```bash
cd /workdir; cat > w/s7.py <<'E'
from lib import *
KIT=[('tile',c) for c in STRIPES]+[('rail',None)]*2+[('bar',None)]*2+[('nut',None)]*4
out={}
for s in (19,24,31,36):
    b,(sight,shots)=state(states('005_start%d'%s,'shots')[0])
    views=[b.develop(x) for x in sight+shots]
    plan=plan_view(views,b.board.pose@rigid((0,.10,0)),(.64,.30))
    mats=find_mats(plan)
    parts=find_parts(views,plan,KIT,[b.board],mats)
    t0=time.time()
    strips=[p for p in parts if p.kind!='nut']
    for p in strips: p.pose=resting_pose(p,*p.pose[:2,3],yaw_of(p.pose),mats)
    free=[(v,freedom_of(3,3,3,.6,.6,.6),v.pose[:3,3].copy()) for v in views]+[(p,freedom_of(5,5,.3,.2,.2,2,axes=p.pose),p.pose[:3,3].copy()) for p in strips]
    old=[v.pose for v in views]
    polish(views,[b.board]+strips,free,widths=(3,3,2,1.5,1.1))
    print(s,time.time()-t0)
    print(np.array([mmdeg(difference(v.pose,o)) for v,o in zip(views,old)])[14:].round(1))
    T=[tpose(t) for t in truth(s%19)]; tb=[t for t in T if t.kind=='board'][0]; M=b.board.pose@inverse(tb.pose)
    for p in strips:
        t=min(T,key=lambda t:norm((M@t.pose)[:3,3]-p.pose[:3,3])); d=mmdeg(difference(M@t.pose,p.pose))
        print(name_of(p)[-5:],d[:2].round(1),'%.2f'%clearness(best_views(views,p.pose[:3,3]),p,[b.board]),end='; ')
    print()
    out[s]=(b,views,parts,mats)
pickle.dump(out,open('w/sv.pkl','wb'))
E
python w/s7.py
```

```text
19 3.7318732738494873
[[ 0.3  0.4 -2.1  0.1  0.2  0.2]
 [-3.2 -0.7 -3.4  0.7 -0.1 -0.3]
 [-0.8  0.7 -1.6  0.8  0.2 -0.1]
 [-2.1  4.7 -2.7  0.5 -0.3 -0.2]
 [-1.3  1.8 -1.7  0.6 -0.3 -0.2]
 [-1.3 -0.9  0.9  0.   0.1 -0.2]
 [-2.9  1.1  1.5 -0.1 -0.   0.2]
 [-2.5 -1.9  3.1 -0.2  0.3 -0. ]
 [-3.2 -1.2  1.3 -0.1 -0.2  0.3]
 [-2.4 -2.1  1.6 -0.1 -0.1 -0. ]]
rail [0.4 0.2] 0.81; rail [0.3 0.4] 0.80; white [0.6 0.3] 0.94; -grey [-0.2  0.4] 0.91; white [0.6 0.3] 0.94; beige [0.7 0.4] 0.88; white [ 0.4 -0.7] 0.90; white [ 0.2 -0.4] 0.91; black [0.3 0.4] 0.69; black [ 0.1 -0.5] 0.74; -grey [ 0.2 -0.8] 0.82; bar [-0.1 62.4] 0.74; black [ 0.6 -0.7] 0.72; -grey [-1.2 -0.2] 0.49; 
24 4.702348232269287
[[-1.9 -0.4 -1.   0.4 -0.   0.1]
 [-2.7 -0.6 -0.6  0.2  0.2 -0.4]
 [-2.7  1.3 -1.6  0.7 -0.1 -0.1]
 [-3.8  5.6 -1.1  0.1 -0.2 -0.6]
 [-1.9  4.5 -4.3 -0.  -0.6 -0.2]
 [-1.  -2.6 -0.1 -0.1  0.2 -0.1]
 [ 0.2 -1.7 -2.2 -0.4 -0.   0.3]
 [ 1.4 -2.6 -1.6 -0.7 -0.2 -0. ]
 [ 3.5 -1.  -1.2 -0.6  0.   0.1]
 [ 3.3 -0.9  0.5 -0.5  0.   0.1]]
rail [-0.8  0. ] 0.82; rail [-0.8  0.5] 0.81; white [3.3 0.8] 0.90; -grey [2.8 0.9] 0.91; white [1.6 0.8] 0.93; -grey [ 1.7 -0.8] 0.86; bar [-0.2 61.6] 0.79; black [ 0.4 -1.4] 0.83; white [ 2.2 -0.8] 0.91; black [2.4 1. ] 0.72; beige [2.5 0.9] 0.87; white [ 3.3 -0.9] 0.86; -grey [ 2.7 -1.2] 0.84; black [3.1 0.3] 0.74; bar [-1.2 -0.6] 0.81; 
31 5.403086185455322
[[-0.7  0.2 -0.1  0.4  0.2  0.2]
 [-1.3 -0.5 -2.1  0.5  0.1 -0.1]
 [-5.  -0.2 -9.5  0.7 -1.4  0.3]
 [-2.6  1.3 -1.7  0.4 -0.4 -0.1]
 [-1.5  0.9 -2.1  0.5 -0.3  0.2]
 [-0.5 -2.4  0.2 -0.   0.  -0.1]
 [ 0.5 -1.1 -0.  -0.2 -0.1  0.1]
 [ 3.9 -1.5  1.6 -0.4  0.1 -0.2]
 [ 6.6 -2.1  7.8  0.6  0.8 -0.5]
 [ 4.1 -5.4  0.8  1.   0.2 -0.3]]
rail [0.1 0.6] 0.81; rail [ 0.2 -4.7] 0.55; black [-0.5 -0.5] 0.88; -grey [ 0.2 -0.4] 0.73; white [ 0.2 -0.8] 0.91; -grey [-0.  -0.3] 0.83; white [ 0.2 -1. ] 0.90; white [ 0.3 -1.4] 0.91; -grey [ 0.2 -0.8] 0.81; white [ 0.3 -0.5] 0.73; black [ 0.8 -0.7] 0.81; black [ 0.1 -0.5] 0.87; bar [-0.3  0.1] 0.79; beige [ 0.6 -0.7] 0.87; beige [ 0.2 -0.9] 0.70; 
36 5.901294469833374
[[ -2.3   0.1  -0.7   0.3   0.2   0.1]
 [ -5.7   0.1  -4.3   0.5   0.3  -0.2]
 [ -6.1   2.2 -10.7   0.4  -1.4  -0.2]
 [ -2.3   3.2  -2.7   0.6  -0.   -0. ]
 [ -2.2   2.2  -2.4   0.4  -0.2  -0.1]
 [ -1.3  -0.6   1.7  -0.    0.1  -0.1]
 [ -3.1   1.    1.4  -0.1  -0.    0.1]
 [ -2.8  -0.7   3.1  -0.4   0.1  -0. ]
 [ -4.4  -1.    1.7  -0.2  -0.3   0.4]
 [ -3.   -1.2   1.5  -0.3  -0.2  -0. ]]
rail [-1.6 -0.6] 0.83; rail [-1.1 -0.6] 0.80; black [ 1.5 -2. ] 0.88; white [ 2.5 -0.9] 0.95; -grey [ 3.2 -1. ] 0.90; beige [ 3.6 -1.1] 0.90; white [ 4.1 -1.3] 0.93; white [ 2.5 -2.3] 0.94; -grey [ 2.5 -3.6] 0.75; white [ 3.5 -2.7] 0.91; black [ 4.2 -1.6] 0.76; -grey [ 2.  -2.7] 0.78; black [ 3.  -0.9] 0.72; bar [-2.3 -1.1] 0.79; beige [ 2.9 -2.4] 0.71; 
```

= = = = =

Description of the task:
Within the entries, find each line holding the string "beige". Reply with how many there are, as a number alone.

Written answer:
4